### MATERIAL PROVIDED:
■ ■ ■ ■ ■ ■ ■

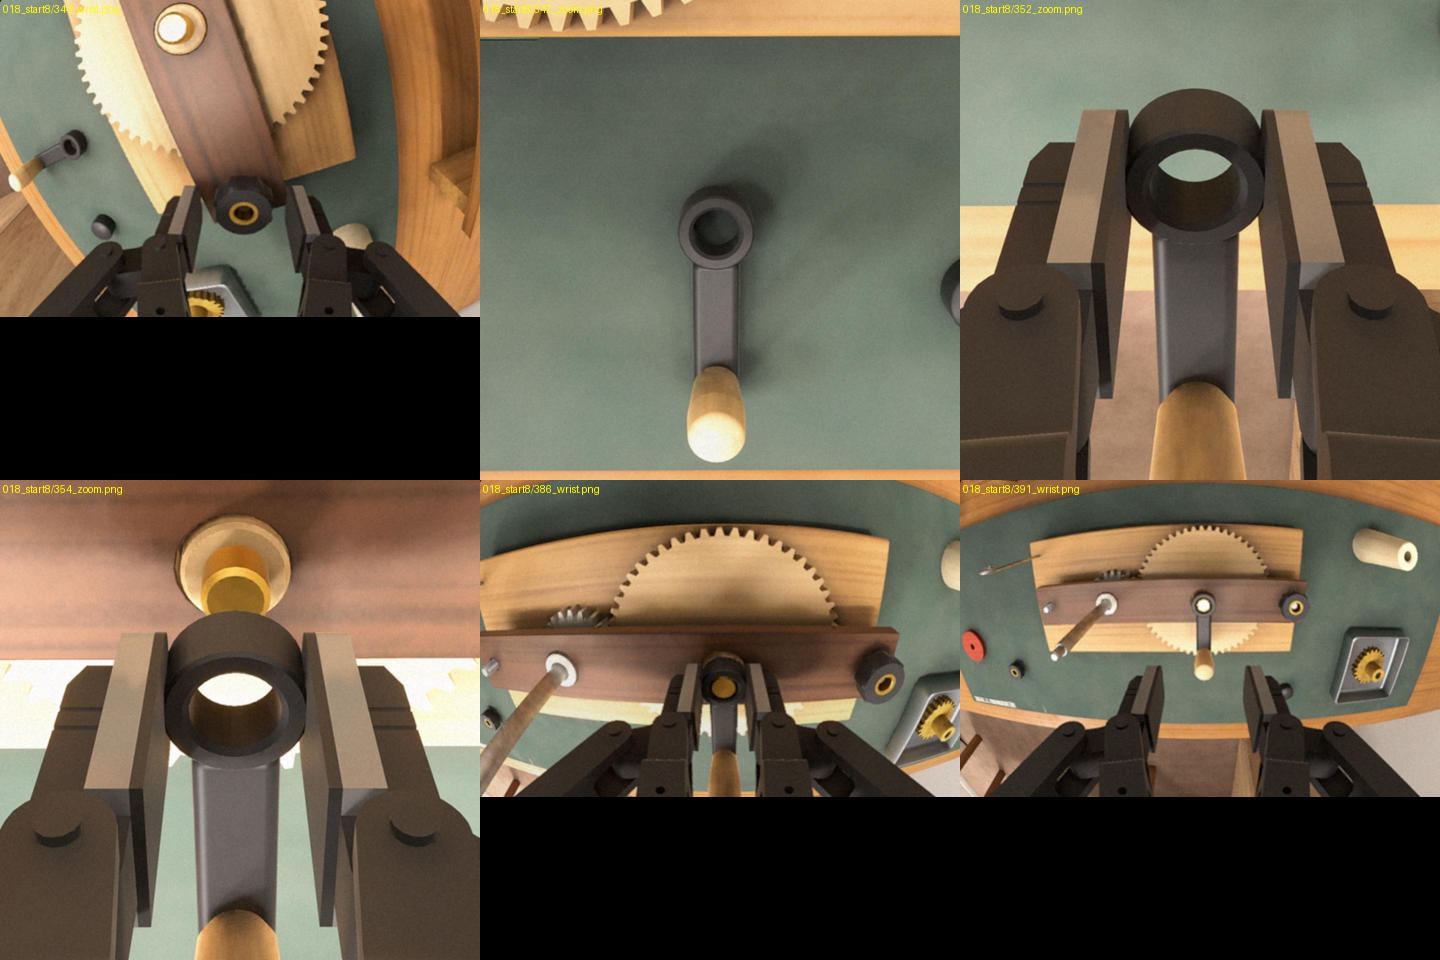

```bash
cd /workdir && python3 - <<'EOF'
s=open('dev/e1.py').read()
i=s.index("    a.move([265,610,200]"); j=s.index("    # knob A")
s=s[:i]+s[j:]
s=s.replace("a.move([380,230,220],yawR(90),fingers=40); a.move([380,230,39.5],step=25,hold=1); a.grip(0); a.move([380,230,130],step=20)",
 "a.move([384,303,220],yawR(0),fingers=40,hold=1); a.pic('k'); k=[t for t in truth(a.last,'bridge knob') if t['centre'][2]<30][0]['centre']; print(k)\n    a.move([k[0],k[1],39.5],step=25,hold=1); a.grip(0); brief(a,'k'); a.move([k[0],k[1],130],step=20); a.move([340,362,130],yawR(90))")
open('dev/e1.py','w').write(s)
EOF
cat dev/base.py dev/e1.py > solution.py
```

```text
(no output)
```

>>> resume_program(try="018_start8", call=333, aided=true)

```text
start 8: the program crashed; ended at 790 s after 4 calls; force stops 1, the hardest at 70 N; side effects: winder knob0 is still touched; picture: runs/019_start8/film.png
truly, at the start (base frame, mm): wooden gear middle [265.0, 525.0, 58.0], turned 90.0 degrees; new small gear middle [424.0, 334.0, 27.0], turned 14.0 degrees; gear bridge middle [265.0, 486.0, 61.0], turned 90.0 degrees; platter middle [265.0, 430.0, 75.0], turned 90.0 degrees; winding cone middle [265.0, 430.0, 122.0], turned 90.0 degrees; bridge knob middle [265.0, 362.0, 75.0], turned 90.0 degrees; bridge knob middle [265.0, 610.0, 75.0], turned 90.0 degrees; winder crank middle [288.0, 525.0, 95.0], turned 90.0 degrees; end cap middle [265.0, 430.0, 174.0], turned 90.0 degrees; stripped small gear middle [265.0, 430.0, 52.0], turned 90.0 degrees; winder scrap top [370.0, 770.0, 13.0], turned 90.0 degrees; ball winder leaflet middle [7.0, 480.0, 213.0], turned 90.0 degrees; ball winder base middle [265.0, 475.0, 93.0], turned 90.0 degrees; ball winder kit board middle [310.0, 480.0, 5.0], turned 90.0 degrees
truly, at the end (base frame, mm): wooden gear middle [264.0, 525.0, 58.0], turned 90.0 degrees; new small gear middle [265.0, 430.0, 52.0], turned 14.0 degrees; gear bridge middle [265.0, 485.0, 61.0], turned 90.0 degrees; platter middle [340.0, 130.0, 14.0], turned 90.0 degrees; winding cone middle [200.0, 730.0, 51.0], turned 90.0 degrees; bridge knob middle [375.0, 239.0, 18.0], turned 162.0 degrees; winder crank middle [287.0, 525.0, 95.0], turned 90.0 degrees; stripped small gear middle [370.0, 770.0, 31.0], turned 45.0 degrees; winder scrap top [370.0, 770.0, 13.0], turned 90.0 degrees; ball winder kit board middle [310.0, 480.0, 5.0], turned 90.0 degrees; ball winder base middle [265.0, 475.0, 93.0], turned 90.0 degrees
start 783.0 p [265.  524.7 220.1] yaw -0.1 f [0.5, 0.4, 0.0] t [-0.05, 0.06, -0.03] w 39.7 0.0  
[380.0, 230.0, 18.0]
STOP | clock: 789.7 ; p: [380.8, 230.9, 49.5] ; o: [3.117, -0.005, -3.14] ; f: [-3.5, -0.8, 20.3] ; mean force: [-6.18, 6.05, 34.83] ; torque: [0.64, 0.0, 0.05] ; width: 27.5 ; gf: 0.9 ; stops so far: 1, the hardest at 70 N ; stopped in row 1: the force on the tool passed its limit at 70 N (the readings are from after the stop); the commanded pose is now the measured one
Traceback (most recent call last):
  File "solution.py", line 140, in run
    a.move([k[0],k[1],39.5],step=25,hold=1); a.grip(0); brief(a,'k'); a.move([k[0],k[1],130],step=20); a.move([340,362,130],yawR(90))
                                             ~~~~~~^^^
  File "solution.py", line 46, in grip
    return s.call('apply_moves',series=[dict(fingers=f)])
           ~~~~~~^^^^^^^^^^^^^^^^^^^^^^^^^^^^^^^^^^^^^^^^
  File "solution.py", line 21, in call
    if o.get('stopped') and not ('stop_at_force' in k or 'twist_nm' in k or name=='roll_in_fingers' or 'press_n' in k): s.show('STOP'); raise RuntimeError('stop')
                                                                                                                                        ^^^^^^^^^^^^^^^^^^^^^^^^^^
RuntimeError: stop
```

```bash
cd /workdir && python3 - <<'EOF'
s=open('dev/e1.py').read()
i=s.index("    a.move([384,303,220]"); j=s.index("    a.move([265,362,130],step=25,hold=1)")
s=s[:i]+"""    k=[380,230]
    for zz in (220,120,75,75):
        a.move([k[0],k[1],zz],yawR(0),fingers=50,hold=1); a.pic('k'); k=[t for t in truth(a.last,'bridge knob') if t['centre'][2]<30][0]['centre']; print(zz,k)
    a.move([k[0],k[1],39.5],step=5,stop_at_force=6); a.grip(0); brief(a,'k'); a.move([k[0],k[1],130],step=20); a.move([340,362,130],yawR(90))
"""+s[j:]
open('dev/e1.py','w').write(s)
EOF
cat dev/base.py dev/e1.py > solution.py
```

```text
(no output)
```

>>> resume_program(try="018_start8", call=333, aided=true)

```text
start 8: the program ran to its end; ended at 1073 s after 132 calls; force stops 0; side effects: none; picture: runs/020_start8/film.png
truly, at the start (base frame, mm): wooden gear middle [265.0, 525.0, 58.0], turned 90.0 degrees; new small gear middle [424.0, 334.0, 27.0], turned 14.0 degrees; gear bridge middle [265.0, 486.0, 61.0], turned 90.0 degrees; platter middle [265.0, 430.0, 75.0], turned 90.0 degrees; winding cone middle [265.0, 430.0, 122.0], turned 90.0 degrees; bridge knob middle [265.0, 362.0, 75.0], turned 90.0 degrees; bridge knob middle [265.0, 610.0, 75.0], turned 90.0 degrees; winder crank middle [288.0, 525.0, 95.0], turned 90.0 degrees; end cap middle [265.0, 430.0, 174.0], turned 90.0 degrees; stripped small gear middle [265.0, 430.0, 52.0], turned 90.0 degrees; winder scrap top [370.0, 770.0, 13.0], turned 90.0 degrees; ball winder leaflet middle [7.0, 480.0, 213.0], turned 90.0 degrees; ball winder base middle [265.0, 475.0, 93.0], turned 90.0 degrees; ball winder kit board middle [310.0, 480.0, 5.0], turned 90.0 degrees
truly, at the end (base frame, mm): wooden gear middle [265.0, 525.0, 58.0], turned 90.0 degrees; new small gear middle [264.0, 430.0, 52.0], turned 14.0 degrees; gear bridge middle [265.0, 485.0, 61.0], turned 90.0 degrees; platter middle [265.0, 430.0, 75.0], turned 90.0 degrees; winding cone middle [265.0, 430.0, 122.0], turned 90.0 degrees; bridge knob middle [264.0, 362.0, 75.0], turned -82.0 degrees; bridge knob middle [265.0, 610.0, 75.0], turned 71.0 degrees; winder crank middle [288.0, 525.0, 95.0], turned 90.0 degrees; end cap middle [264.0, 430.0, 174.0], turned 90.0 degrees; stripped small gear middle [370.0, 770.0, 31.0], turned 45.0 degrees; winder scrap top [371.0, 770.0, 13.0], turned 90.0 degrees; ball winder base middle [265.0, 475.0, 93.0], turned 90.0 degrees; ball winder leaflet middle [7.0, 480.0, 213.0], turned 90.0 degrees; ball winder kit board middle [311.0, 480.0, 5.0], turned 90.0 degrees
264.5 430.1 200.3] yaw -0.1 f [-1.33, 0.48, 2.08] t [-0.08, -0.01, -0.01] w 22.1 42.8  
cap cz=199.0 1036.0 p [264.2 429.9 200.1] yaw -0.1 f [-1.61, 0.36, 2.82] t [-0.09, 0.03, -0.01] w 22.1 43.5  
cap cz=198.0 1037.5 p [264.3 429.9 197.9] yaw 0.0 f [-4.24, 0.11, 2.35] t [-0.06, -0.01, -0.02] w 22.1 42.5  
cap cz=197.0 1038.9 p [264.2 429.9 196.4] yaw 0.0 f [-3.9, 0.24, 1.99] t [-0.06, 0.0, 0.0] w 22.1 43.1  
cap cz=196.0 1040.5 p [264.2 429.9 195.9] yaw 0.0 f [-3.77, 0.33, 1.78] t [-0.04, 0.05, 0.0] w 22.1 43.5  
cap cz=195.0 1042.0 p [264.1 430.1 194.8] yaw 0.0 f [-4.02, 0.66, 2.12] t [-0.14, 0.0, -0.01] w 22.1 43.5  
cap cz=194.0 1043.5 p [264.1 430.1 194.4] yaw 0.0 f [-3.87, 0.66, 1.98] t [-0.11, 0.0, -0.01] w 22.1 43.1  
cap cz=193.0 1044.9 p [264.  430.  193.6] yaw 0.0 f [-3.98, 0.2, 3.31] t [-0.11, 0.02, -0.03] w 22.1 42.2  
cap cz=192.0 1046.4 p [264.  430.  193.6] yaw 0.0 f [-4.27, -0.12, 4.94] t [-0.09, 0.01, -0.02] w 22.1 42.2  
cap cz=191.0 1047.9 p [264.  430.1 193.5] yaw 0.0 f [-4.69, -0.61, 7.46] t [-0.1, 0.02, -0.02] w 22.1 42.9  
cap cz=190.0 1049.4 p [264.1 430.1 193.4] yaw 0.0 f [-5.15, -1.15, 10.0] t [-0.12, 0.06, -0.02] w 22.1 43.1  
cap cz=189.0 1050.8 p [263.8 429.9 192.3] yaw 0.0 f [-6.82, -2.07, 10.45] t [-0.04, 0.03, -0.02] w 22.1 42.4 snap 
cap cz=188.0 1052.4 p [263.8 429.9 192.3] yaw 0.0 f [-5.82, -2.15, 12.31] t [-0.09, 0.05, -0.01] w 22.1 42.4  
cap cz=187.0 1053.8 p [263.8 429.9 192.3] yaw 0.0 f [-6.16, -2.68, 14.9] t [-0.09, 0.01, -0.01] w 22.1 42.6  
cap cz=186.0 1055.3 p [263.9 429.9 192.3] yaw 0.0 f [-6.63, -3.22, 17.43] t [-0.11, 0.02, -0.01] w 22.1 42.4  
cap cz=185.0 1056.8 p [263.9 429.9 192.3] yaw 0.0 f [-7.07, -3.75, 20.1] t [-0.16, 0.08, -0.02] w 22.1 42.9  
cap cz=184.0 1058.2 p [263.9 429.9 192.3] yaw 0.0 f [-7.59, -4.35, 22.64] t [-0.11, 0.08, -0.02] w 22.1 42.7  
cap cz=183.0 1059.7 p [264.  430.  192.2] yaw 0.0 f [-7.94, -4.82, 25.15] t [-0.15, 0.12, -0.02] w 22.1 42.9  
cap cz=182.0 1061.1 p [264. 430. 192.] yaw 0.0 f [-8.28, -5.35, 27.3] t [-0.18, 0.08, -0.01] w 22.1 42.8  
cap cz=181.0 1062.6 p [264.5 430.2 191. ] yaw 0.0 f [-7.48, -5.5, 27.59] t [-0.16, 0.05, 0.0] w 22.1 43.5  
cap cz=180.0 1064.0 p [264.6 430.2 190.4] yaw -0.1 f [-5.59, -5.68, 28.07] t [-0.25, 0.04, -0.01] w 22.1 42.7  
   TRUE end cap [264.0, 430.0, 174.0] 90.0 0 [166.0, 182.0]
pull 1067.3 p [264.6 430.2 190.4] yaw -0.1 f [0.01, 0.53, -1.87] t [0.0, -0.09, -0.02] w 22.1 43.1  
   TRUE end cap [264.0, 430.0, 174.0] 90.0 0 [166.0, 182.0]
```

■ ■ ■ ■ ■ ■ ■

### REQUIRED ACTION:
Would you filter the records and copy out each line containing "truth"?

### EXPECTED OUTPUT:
 "a.move([384,303,220],yawR(0),fingers=40,hold=1); a.pic('k'); k=[t for t in truth(a.last,'bridge knob') if t['centre'][2]<30][0]['centre']; print(k)\n    a.move([k[0],k[1],39.5],step=25,hold=1); a.grip(0); brief(a,'k'); a.move([k[0],k[1],130],step=20); a.move([340,362,130],yawR(90))")
        a.move([k[0],k[1],zz],yawR(0),fingers=50,hold=1); a.pic('k'); k=[t for t in truth(a.last,'bridge knob') if t['centre'][2]<30][0]['centre']; print(zz,k)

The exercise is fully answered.